Ngugi shifted to a blend of fantasy and realism, modern mythology, farce, satire and what not as it suits its purpose, because for him the character of the African Ruler could not be grasped within the framework of traditional realist mode of narration. Ngugi is telling an African story with African tools and techniques including oral literature forms derived from Kikuyu traditions and lives. The African Ruler has grown beyond realism and spilled over into fantasy, nightmare, bitter irony, Kafkaesque absurdity all in one.
As much as Nigerian writer Chinua Achebe dissected and analyzed the effects of colonialism in traditional African society, Ngugi ridicules the modern black elites of post-colonial Africa where the anti heroes are not the white colonialists but local elites whose appetites for money and power knows no bounds.
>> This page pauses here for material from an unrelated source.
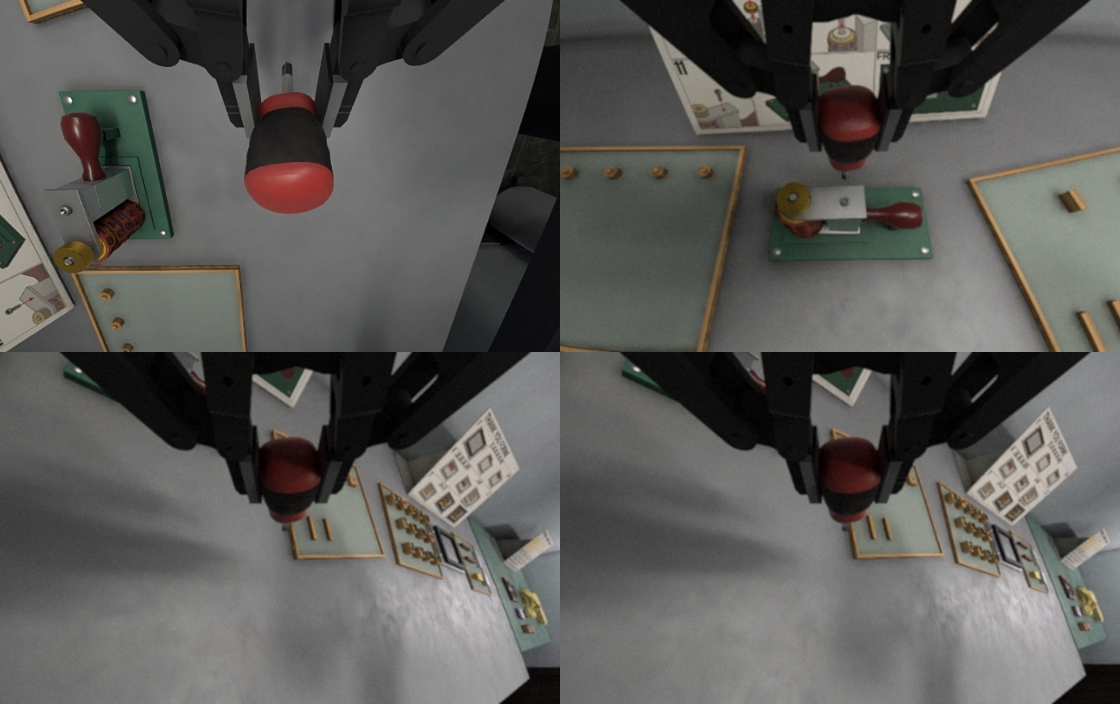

Kenyan foremost author Ngugi wa Tiongo’s towering novel about African dictators and their misdeeds should be on the reading list of every African school and university. It should be found, perhaps like the Bible, in every African household so that new generations of African leaders could see how their so-called historic leaders were historic dictators enmeshed in corruption, self-enrichment and wallowed in lives of unimaginable luxury and decadence while their compatriots languished in poverty.
Wizard of the Crow is a harsh depiction of the political realities in Africa. The book sheds light on how the dictators and their entourages deceived the peoples, indulged in self-aggrandizement and fought against themselves for the attention of the tyrant by engaging in plots and intrigues just to consolidate their positions and that of their master in the mean time dreaming of eternal life in a Bebel like tower of isolation that could reach the sky and make them Godlike.
In Wizard of the Crow, the protagonist, a certain Ruler of the Republic of Abburia with his love for money and power lives in a fantasy world with his project to build a tower that reaches to the sky as a symbol of his immense powers and the extent of his grandiose ambition.
Wizard of the Crow is not only a satirical portrayal of power in his native country. It is rather a portrait of African dictatorships at the dawn of the 21st century. The book is a collective portrait of the sufferings, struggles and hopes of Africans everywhere.
The imaginary Republic of Aburria is the real Africa and the ruler of that imaginary country is also a portrait of the African ruler, a simplified version of many African leaders.
As a political novelist and a critic of African tyranny, Ngugi’s life was strewn with a series of arrests and exile. This has not deterred him from pursuing his life’s calling, that is to write about the people and for the people. As he preferred to be called Ngugi wa Tiongo, rather than James Ngugi, he also decided to write in his native Kikuyu and then translate his book into English that in his eyes is the language of the colonizers and the neo-colonizers.
Many literary critics and respected members of the literary establishment in the West often wonder why Ngugi was not awarded the Nobel Prize for literature not only for Wizard of the Crow but for his collected works and his life that is spent in defense of the fundamental rights of Kenyans. With his books, Ngugi has done to portray or expose the tragedies of Africa more than what any human right organization in the West has done.
In the opinion of many insiders of the African literary world, Nigerian Chinua Achebe deserved the Nobel Prize but he died without having it. Ngugi too seems to be condemned to the fate of invisibility while he is the shining star of African literature.